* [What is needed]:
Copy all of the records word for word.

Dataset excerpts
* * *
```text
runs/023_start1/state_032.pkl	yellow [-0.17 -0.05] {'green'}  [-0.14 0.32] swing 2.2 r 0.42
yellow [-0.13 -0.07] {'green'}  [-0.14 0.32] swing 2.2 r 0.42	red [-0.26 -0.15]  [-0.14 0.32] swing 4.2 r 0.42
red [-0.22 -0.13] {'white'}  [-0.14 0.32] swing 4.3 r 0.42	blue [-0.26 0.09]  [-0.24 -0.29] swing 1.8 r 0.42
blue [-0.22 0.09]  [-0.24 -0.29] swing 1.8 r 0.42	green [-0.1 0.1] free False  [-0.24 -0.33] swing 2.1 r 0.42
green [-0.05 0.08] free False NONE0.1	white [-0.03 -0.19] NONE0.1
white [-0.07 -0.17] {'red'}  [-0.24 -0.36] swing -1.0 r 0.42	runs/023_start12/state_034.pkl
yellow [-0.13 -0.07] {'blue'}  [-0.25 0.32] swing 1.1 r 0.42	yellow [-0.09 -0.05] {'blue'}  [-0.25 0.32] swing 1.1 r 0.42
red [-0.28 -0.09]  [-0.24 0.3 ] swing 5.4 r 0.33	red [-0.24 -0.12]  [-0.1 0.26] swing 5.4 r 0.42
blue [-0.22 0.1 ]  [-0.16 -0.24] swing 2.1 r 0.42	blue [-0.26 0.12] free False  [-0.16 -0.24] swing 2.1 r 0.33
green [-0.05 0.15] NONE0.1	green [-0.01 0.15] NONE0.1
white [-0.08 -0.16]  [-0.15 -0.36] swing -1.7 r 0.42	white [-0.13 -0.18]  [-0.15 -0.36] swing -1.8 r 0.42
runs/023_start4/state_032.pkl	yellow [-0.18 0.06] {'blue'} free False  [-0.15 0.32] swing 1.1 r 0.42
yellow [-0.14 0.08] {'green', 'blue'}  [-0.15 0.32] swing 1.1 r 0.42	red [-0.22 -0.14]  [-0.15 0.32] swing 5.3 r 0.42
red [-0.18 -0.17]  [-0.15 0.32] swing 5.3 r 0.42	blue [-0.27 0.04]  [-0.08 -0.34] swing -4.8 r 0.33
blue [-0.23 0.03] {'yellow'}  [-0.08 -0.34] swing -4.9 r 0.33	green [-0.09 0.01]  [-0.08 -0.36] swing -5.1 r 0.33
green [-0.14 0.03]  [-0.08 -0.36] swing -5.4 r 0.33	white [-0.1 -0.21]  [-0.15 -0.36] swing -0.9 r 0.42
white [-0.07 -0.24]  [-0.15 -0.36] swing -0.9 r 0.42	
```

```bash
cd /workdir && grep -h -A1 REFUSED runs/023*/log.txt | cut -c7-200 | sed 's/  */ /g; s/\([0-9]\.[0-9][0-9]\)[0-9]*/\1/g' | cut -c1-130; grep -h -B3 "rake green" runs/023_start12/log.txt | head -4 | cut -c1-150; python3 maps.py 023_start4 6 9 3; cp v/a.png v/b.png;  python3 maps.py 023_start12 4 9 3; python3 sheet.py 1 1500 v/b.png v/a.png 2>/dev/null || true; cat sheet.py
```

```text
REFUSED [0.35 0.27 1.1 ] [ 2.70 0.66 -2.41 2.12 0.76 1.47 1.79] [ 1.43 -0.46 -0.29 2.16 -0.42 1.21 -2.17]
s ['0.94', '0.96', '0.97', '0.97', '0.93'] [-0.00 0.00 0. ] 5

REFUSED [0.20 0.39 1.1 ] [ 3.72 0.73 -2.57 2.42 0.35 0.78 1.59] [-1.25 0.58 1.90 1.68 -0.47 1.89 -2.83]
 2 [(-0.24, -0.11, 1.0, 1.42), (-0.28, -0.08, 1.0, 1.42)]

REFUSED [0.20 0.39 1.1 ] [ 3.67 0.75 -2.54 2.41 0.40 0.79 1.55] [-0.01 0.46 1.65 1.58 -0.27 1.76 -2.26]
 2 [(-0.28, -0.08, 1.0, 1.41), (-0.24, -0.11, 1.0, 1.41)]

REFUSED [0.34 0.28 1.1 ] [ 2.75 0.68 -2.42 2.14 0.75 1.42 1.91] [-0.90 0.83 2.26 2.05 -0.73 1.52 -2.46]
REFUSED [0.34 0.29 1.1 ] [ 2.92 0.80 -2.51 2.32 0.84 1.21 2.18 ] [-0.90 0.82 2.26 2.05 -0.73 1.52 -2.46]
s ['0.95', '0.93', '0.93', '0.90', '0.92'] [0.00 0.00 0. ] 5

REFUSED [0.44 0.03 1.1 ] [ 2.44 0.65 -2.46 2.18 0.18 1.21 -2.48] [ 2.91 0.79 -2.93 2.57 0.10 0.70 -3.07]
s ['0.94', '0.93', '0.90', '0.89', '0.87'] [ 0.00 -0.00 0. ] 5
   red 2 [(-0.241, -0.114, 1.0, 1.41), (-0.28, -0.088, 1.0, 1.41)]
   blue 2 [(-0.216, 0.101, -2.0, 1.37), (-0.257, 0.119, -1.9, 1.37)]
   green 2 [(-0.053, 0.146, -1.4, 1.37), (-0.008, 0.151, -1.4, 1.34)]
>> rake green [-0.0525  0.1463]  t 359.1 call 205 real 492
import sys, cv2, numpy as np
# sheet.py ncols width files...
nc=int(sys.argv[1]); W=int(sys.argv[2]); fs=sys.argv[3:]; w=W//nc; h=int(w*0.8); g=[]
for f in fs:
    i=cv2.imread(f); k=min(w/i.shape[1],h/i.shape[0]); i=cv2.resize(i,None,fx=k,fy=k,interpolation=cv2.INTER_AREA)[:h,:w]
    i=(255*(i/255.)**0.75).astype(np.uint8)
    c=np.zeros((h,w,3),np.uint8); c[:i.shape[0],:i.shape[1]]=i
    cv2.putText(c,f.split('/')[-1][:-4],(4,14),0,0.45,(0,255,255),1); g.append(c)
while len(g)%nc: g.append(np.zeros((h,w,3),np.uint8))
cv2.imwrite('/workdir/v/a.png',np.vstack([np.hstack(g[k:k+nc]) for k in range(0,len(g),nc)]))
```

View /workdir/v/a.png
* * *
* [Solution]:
```text
runs/023_start1/state_032.pkl	yellow [-0.17 -0.05] {'green'}  [-0.14 0.32] swing 2.2 r 0.42
yellow [-0.13 -0.07] {'green'}  [-0.14 0.32] swing 2.2 r 0.42	red [-0.26 -0.15]  [-0.14 0.32] swing 4.2 r 0.42
red [-0.22 -0.13] {'white'}  [-0.14 0.32] swing 4.3 r 0.42	blue [-0.26 0.09]  [-0.24 -0.29] swing 1.8 r 0.42
blue [-0.22 0.09]  [-0.24 -0.29] swing 1.8 r 0.42	green [-0.1 0.1] free False  [-0.24 -0.33] swing 2.1 r 0.42
green [-0.05 0.08] free False NONE0.1	white [-0.03 -0.19] NONE0.1
white [-0.07 -0.17] {'red'}  [-0.24 -0.36] swing -1.0 r 0.42	runs/023_start12/state_034.pkl
yellow [-0.13 -0.07] {'blue'}  [-0.25 0.32] swing 1.1 r 0.42	yellow [-0.09 -0.05] {'blue'}  [-0.25 0.32] swing 1.1 r 0.42
red [-0.28 -0.09]  [-0.24 0.3 ] swing 5.4 r 0.33	red [-0.24 -0.12]  [-0.1 0.26] swing 5.4 r 0.42
blue [-0.22 0.1 ]  [-0.16 -0.24] swing 2.1 r 0.42	blue [-0.26 0.12] free False  [-0.16 -0.24] swing 2.1 r 0.33
green [-0.05 0.15] NONE0.1	green [-0.01 0.15] NONE0.1
white [-0.08 -0.16]  [-0.15 -0.36] swing -1.7 r 0.42	white [-0.13 -0.18]  [-0.15 -0.36] swing -1.8 r 0.42
runs/023_start4/state_032.pkl	yellow [-0.18 0.06] {'blue'} free False  [-0.15 0.32] swing 1.1 r 0.42
yellow [-0.14 0.08] {'green', 'blue'}  [-0.15 0.32] swing 1.1 r 0.42	red [-0.22 -0.14]  [-0.15 0.32] swing 5.3 r 0.42
red [-0.18 -0.17]  [-0.15 0.32] swing 5.3 r 0.42	blue [-0.27 0.04]  [-0.08 -0.34] swing -4.8 r 0.33
blue [-0.23 0.03] {'yellow'}  [-0.08 -0.34] swing -4.9 r 0.33	green [-0.09 0.01]  [-0.08 -0.36] swing -5.1 r 0.33
green [-0.14 0.03]  [-0.08 -0.36] swing -5.4 r 0.33	white [-0.1 -0.21]  [-0.15 -0.36] swing -0.9 r 0.42
white [-0.07 -0.24]  [-0.15 -0.36] swing -0.9 r 0.42	
```

```bash
cd /workdir && grep -h -A1 REFUSED runs/023*/log.txt | cut -c7-200 | sed 's/  */ /g; s/\([0-9]\.[0-9][0-9]\)[0-9]*/\1/g' | cut -c1-130; grep -h -B3 "rake green" runs/023_start12/log.txt | head -4 | cut -c1-150; python3 maps.py 023_start4 6 9 3; cp v/a.png v/b.png;  python3 maps.py 023_start12 4 9 3; python3 sheet.py 1 1500 v/b.png v/a.png 2>/dev/null || true; cat sheet.py
```

```text
REFUSED [0.35 0.27 1.1 ] [ 2.70 0.66 -2.41 2.12 0.76 1.47 1.79] [ 1.43 -0.46 -0.29 2.16 -0.42 1.21 -2.17]
s ['0.94', '0.96', '0.97', '0.97', '0.93'] [-0.00 0.00 0. ] 5

REFUSED [0.20 0.39 1.1 ] [ 3.72 0.73 -2.57 2.42 0.35 0.78 1.59] [-1.25 0.58 1.90 1.68 -0.47 1.89 -2.83]
 2 [(-0.24, -0.11, 1.0, 1.42), (-0.28, -0.08, 1.0, 1.42)]

REFUSED [0.20 0.39 1.1 ] [ 3.67 0.75 -2.54 2.41 0.40 0.79 1.55] [-0.01 0.46 1.65 1.58 -0.27 1.76 -2.26]
 2 [(-0.28, -0.08, 1.0, 1.41), (-0.24, -0.11, 1.0, 1.41)]

REFUSED [0.34 0.28 1.1 ] [ 2.75 0.68 -2.42 2.14 0.75 1.42 1.91] [-0.90 0.83 2.26 2.05 -0.73 1.52 -2.46]
REFUSED [0.34 0.29 1.1 ] [ 2.92 0.80 -2.51 2.32 0.84 1.21 2.18 ] [-0.90 0.82 2.26 2.05 -0.73 1.52 -2.46]
s ['0.95', '0.93', '0.93', '0.90', '0.92'] [0.00 0.00 0. ] 5

REFUSED [0.44 0.03 1.1 ] [ 2.44 0.65 -2.46 2.18 0.18 1.21 -2.48] [ 2.91 0.79 -2.93 2.57 0.10 0.70 -3.07]
s ['0.94', '0.93', '0.90', '0.89', '0.87'] [ 0.00 -0.00 0. ] 5
   red 2 [(-0.241, -0.114, 1.0, 1.41), (-0.28, -0.088, 1.0, 1.41)]
   blue 2 [(-0.216, 0.101, -2.0, 1.37), (-0.257, 0.119, -1.9, 1.37)]
   green 2 [(-0.053, 0.146, -1.4, 1.37), (-0.008, 0.151, -1.4, 1.34)]
>> rake green [-0.0525  0.1463]  t 359.1 call 205 real 492
import sys, cv2, numpy as np
# sheet.py ncols width files...
nc=int(sys.argv[1]); W=int(sys.argv[2]); fs=sys.argv[3:]; w=W//nc; h=int(w*0.8); g=[]
for f in fs:
    i=cv2.imread(f); k=min(w/i.shape[1],h/i.shape[0]); i=cv2.resize(i,None,fx=k,fy=k,interpolation=cv2.INTER_AREA)[:h,:w]
    i=(255*(i/255.)**0.75).astype(np.uint8)
    c=np.zeros((h,w,3),np.uint8); c[:i.shape[0],:i.shape[1]]=i
    cv2.putText(c,f.split('/')[-1][:-4],(4,14),0,0.45,(0,255,255),1); g.append(c)
while len(g)%nc: g.append(np.zeros((h,w,3),np.uint8))
cv2.imwrite('/workdir/v/a.png',np.vstack([np.hstack(g[k:k+nc]) for k in range(0,len(g),nc)]))
```

View /workdir/v/a.png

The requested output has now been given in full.